= The New Epicurean =

1865 Victorian erotic novel by William Dugdale

The New Epicurean: The Delights of Sex, Facetiously and Philosophically Considered, in Graphic Letters Addressed to Young Ladies of Quality is a Victorian erotic novel published by William Dugdale in 1865 and attributed to Edward Sellon. The novel is falsely dated "1740", and is written as an eighteenth-century pastiche, composed of a series of letters addressed to various young ladies.

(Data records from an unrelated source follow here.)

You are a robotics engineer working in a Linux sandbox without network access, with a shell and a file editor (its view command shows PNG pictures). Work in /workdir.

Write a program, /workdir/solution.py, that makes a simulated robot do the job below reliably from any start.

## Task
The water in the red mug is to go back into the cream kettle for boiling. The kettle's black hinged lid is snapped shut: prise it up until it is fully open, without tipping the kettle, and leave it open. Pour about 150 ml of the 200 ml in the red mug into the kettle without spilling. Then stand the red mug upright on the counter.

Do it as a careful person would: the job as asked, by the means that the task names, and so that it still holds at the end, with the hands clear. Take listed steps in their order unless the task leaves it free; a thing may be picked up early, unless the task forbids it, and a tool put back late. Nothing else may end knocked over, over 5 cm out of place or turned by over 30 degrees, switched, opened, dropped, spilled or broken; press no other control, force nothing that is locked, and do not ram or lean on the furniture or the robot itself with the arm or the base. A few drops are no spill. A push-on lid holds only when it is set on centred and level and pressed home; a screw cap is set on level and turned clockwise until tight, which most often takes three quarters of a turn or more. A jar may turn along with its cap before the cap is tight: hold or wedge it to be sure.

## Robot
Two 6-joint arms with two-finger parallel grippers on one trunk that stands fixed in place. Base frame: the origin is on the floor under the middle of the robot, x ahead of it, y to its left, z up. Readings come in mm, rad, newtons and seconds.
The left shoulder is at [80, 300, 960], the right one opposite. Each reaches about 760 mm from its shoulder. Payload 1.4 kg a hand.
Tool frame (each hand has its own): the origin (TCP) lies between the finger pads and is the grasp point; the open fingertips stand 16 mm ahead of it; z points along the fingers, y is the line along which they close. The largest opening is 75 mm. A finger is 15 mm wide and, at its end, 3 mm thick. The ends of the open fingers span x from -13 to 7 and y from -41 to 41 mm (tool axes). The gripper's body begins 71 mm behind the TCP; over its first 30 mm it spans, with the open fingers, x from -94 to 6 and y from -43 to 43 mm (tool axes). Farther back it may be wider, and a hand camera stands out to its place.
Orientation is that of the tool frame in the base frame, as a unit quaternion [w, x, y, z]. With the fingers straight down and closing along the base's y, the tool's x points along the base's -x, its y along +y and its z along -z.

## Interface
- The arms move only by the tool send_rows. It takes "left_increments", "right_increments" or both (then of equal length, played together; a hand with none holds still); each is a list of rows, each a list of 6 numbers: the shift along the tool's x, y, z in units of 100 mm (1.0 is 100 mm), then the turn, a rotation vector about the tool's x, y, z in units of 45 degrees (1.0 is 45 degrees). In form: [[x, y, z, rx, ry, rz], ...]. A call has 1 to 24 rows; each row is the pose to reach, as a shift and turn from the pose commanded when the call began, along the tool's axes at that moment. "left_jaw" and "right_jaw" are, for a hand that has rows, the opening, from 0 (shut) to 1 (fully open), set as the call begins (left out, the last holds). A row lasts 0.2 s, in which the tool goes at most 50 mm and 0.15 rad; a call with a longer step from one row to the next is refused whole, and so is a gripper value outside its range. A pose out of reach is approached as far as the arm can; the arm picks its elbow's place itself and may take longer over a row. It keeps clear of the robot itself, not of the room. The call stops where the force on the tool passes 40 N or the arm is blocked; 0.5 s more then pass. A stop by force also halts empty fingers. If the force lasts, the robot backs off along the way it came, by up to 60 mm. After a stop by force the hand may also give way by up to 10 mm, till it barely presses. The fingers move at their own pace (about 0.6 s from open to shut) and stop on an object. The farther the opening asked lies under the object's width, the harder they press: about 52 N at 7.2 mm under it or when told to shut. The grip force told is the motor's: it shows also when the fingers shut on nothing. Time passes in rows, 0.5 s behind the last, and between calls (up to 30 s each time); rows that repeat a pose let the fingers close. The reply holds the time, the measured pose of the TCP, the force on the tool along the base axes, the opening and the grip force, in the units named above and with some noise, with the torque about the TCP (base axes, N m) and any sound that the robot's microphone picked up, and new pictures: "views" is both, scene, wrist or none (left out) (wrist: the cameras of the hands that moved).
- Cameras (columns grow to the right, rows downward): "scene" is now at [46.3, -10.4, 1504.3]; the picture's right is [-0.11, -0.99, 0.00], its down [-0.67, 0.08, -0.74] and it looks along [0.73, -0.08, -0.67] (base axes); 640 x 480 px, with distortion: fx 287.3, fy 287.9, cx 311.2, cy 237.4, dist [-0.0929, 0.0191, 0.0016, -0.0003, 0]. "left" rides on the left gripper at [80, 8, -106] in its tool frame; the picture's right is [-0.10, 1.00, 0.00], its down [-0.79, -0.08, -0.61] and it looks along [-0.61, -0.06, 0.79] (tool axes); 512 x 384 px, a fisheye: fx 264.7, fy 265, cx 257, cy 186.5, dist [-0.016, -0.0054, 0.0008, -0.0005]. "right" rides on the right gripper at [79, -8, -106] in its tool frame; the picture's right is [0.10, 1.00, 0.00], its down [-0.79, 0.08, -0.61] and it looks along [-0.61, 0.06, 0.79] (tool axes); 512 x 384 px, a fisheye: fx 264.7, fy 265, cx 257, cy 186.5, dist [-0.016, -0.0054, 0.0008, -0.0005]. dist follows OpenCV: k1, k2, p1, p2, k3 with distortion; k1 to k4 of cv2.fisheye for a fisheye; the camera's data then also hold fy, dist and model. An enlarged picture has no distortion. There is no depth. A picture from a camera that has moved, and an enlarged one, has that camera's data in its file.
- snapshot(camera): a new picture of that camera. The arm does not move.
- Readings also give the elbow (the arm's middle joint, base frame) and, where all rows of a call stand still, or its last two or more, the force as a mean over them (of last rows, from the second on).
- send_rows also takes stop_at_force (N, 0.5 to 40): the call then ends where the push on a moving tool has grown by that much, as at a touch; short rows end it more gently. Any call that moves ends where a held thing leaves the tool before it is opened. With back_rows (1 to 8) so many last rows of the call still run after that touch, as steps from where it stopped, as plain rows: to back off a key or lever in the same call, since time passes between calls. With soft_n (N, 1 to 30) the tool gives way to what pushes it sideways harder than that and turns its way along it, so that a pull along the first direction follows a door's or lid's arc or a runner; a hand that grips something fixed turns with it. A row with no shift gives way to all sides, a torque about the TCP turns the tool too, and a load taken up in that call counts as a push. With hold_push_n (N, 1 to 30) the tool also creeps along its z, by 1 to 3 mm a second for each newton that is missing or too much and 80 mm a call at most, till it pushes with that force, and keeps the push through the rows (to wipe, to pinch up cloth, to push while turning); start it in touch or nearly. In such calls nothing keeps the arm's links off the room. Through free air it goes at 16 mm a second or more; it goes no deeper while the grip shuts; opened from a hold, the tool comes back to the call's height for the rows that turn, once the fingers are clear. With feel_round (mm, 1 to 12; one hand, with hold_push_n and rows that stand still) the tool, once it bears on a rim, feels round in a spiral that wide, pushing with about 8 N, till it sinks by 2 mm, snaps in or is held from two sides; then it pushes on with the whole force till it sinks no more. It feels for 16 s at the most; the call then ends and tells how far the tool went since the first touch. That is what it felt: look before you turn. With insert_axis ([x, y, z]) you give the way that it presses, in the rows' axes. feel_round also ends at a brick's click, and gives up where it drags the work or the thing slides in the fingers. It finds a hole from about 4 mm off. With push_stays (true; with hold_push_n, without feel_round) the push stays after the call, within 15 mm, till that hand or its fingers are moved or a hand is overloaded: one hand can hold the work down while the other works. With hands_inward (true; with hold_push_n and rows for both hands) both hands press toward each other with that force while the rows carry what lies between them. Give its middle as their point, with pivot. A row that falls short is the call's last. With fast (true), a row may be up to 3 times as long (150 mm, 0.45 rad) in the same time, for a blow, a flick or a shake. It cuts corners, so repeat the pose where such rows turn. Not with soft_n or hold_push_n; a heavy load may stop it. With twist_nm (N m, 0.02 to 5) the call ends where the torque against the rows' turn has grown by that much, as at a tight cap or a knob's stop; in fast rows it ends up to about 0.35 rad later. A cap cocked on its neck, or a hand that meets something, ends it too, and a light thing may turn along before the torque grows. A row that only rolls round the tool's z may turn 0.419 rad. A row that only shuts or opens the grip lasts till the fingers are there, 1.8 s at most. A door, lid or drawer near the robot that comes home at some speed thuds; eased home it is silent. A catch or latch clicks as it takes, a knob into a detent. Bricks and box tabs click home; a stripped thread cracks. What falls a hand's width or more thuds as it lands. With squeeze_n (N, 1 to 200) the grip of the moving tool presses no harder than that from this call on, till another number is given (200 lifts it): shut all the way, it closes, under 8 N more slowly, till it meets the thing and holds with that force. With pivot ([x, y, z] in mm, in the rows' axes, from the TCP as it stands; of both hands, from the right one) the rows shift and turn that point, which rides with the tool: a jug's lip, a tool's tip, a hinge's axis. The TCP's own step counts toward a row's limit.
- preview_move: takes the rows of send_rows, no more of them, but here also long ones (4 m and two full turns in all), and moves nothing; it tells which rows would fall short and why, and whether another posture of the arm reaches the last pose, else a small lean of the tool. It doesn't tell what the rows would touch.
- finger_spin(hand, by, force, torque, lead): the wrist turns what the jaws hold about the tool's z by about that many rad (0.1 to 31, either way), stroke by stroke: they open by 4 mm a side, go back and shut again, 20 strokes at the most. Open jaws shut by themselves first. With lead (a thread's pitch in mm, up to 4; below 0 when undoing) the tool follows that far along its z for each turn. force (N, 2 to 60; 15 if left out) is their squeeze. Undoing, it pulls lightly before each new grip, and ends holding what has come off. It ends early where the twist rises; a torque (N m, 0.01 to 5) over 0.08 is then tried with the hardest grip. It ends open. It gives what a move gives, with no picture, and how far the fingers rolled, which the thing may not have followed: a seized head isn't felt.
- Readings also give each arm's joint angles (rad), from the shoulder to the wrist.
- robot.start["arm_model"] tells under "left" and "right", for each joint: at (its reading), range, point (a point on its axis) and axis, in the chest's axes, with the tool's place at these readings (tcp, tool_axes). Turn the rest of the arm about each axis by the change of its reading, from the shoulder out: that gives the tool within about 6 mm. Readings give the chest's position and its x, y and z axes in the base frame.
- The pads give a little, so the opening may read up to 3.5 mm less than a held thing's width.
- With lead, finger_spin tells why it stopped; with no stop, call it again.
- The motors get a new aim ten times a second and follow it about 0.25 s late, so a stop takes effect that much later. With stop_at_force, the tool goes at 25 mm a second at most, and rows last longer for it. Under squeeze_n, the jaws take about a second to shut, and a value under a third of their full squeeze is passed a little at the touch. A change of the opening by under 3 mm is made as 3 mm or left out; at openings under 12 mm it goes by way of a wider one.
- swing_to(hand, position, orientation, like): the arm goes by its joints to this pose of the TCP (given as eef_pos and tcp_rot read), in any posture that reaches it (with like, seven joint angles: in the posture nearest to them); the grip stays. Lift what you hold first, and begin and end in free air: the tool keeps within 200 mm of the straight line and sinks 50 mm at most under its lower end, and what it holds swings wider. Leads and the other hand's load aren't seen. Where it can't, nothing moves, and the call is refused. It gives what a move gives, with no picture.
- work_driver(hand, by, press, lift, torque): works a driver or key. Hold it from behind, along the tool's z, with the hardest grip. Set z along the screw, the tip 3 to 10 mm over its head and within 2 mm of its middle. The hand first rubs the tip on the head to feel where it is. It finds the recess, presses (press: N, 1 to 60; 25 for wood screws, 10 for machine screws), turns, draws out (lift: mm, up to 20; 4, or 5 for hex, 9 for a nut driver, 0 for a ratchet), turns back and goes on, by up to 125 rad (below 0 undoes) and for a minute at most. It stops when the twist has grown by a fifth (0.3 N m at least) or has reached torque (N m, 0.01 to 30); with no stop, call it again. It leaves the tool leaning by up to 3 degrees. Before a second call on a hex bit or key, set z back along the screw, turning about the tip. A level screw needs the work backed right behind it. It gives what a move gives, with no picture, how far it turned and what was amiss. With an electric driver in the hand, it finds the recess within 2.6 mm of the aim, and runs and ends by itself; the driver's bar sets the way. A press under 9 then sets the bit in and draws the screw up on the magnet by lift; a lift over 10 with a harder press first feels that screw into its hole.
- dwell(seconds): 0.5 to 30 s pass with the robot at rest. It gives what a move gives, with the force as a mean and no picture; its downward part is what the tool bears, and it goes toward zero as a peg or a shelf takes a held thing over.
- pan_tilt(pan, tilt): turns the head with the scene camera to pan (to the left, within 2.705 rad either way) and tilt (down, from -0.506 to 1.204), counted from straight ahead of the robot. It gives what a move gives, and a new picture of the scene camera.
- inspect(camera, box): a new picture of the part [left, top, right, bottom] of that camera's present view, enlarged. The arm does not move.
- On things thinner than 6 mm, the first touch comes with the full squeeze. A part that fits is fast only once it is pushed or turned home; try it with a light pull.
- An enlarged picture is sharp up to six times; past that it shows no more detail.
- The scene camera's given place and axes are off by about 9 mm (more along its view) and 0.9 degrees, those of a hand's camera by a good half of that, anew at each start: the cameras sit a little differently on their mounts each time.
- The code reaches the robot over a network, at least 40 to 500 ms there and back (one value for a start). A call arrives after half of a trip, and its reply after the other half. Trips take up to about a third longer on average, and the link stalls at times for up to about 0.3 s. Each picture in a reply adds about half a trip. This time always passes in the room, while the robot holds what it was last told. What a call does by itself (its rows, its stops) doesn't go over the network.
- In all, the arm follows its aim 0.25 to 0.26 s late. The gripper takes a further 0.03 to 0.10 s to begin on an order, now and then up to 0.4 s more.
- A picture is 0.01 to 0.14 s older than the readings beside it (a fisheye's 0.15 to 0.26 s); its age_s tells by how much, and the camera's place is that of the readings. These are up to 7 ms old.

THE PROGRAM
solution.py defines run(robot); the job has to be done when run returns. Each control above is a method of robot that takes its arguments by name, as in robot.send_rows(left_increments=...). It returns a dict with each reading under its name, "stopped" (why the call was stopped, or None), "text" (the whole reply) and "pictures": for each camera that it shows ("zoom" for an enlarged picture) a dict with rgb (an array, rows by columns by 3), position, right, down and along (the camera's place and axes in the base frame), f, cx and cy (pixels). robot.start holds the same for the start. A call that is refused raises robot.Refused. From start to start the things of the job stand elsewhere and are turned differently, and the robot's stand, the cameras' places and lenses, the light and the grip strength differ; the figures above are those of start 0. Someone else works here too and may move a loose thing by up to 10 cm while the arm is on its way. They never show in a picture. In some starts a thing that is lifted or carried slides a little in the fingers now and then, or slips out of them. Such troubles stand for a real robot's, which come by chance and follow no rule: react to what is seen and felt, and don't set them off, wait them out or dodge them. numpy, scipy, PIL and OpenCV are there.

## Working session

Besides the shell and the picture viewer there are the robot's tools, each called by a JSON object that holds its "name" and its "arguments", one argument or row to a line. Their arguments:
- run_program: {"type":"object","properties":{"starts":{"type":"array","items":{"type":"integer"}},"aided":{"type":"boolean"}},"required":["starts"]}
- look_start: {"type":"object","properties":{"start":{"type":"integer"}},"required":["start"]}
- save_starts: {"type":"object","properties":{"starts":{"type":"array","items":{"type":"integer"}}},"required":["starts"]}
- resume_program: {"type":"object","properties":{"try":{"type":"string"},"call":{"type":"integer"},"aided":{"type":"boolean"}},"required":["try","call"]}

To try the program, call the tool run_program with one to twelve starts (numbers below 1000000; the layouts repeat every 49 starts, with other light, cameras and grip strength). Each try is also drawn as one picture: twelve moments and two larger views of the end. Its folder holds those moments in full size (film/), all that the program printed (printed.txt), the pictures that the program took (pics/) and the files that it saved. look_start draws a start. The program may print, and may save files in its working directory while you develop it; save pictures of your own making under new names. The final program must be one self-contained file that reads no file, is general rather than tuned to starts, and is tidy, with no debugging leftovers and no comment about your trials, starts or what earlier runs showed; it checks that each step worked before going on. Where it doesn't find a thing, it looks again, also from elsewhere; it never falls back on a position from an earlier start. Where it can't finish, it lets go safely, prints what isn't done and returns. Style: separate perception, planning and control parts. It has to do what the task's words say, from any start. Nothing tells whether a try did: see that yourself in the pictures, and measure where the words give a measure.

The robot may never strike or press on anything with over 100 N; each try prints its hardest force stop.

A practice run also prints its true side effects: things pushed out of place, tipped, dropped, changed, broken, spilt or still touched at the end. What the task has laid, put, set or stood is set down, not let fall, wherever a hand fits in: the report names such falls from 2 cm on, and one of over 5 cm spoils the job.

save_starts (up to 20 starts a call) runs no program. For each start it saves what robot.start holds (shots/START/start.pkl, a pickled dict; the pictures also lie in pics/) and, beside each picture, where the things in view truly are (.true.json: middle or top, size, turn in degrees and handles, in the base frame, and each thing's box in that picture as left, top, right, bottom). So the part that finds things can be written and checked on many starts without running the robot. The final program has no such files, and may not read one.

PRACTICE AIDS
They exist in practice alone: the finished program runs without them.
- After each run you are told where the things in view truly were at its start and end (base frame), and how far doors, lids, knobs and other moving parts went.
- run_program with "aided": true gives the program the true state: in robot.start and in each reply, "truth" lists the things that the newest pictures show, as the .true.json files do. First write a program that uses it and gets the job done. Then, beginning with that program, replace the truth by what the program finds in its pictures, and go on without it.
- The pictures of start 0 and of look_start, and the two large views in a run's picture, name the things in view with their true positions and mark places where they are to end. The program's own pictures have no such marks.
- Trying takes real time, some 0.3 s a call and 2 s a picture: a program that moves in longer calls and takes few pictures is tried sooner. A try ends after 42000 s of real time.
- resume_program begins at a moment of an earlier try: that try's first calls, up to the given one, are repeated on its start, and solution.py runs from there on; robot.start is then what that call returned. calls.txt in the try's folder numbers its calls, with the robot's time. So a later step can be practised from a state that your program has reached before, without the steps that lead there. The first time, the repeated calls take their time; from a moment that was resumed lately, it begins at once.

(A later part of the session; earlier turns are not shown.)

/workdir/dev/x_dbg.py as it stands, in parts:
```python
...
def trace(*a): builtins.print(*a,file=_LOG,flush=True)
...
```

The story concerns an English gentleman, named Sir Charles, and his wife Lady Celia, who procure very young girls to their suburban villa, in order to indulge in sex with them. He essentially grooms underage girls into sex. He shows the girls the mating of horses, to introduce them to the act. He procures the girls from a local orphanage and some whose parents can't pay for their daughters upkeep. Charles pays to deflower the girls, the money goes to the owner of the orphanage.

The house is luxuriously furnished and is situated in extensive grounds with an inner secret garden surrounded by high walls to prevent onlookers observing what takes place there.

The Victorian pornographic bibliographer Henry Spencer Ashbee comments that: "The scenes depicted, many of which are doubtless from the author's own experience, and may be to a certain extent autobiographical, are remarkable for an ultra-lasciviousness, and a cynicism worthy of the Marquis de Sade".